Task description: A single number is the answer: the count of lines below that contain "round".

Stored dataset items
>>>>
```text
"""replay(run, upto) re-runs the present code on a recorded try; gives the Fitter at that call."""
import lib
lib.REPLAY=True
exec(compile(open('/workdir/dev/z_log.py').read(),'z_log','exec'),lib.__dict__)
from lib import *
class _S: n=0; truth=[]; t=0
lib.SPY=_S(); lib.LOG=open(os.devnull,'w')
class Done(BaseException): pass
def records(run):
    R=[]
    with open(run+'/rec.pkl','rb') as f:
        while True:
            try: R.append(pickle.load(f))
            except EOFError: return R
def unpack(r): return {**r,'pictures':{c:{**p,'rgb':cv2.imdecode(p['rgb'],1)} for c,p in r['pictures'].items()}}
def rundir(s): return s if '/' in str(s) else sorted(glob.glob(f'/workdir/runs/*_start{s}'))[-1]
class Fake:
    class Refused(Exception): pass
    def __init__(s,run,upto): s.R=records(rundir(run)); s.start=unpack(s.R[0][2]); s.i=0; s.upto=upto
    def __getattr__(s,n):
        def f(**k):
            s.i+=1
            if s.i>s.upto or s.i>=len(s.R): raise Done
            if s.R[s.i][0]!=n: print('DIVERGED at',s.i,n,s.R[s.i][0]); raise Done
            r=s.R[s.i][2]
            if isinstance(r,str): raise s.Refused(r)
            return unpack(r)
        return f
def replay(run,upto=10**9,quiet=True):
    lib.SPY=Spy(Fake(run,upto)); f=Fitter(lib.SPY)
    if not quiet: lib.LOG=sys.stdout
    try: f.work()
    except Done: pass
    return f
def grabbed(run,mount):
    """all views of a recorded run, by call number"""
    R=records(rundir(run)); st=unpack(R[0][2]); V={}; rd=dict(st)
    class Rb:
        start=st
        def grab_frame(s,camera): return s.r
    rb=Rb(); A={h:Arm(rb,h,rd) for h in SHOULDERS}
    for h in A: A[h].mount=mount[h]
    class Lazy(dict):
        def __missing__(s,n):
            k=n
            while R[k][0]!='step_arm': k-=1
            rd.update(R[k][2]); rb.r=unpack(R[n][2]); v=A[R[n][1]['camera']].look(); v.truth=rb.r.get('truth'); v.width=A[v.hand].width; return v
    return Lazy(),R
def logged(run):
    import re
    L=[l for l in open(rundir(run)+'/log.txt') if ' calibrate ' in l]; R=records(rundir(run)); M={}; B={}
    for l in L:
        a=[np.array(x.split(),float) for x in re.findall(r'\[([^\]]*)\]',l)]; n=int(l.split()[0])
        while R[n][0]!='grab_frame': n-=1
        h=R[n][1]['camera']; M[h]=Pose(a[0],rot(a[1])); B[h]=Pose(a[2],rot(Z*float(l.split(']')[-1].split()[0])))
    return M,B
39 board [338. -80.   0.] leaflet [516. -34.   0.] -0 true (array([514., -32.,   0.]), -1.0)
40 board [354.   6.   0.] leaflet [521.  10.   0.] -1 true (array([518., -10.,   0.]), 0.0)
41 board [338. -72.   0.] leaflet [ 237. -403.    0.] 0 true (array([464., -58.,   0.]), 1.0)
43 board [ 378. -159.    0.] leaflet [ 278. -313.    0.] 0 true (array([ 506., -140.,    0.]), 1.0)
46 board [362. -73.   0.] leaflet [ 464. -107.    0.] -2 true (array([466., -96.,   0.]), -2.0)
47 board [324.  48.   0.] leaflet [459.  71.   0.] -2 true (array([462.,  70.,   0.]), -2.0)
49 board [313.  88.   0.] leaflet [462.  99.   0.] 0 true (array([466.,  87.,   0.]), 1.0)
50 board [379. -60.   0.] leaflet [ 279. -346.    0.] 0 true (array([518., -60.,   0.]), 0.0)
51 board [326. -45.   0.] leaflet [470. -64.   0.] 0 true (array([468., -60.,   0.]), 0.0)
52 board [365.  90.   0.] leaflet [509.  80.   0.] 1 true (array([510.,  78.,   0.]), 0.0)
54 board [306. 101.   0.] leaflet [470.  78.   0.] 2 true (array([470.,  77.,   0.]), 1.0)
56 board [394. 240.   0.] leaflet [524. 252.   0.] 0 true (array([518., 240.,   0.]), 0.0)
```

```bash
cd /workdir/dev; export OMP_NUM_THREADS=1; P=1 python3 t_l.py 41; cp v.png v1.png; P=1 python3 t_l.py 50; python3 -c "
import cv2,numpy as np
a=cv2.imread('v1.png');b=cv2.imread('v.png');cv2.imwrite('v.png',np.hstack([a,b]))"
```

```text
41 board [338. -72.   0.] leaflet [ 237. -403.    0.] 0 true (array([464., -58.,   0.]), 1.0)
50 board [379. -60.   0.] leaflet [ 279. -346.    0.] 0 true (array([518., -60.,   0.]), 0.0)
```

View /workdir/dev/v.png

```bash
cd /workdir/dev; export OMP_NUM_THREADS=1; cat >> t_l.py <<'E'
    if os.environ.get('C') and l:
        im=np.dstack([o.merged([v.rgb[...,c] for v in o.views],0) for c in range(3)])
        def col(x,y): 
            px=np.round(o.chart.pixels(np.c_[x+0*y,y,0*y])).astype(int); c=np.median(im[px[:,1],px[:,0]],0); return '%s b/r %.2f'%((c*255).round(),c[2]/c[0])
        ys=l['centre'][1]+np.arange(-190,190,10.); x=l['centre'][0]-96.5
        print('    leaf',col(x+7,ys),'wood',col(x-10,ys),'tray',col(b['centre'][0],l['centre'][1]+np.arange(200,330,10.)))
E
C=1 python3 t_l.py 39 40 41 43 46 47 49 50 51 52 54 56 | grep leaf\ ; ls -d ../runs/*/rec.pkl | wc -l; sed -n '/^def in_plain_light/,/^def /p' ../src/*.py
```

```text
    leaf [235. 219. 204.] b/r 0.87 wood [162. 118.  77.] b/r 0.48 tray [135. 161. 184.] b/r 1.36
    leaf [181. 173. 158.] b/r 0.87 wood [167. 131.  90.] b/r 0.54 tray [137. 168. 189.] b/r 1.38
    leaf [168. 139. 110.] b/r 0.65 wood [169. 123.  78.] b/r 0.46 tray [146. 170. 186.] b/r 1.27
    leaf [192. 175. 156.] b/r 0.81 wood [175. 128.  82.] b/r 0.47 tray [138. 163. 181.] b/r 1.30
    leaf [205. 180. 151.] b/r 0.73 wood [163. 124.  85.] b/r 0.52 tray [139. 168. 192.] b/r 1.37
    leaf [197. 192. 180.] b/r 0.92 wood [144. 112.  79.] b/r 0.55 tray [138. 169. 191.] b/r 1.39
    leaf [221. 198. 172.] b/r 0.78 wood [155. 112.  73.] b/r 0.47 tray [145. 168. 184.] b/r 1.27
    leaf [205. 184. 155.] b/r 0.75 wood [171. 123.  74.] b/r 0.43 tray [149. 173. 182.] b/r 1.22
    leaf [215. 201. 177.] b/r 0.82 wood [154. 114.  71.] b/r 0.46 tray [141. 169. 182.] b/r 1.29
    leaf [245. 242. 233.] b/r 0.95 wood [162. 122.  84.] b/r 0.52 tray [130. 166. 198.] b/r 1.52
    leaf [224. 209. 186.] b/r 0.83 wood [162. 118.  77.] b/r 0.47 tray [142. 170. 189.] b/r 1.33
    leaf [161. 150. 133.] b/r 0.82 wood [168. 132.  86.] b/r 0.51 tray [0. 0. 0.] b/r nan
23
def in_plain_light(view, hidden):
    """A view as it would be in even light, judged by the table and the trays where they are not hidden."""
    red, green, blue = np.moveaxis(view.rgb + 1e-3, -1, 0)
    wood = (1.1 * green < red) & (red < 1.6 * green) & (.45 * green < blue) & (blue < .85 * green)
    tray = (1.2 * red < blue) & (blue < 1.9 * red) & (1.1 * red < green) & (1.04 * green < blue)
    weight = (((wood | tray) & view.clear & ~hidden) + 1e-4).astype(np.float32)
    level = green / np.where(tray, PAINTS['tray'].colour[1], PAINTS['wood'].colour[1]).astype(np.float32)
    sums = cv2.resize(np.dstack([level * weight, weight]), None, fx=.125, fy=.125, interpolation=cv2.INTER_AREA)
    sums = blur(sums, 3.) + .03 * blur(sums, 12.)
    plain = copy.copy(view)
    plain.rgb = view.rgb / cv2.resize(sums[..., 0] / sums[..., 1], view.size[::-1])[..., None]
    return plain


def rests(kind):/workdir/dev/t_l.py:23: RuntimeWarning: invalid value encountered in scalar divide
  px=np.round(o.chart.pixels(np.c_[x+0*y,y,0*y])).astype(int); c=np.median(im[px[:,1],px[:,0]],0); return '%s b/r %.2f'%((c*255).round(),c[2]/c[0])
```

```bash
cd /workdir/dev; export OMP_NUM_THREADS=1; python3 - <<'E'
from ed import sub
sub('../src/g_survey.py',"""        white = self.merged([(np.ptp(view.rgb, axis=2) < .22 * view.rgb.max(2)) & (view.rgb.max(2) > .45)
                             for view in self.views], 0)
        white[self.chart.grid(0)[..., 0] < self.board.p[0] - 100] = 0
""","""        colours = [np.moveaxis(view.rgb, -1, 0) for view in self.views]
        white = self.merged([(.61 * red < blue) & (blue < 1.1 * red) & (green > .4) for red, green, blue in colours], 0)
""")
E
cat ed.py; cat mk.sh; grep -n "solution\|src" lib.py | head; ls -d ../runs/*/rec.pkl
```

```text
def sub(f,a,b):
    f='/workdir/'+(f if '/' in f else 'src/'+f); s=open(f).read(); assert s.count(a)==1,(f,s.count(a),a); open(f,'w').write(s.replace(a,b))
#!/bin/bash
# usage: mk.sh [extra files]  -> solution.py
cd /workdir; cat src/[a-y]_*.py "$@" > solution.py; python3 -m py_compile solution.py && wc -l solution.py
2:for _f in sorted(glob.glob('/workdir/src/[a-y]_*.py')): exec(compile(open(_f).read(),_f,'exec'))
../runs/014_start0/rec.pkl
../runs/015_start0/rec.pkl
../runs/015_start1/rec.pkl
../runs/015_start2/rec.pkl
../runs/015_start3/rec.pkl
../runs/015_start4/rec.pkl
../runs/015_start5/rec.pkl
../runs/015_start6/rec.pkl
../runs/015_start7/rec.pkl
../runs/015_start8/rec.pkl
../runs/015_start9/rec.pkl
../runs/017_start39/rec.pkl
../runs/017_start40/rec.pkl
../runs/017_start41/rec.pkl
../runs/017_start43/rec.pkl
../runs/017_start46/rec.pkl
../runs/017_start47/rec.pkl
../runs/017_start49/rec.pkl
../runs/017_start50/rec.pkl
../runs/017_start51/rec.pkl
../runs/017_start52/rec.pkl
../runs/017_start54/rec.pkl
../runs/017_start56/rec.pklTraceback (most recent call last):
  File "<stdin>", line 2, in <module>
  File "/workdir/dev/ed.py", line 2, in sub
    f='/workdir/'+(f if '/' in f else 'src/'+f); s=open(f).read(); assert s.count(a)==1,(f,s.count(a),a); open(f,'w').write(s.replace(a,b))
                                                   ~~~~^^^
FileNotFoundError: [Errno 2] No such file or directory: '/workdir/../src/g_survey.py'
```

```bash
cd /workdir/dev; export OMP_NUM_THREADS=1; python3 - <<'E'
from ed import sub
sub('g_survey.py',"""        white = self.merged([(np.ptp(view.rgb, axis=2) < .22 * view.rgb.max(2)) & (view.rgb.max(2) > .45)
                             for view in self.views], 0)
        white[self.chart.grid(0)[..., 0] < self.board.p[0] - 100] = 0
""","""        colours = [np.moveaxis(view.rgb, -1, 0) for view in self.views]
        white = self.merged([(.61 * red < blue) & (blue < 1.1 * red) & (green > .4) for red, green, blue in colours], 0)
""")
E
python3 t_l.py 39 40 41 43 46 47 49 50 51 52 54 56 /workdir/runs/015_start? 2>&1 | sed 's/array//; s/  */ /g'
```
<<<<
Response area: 2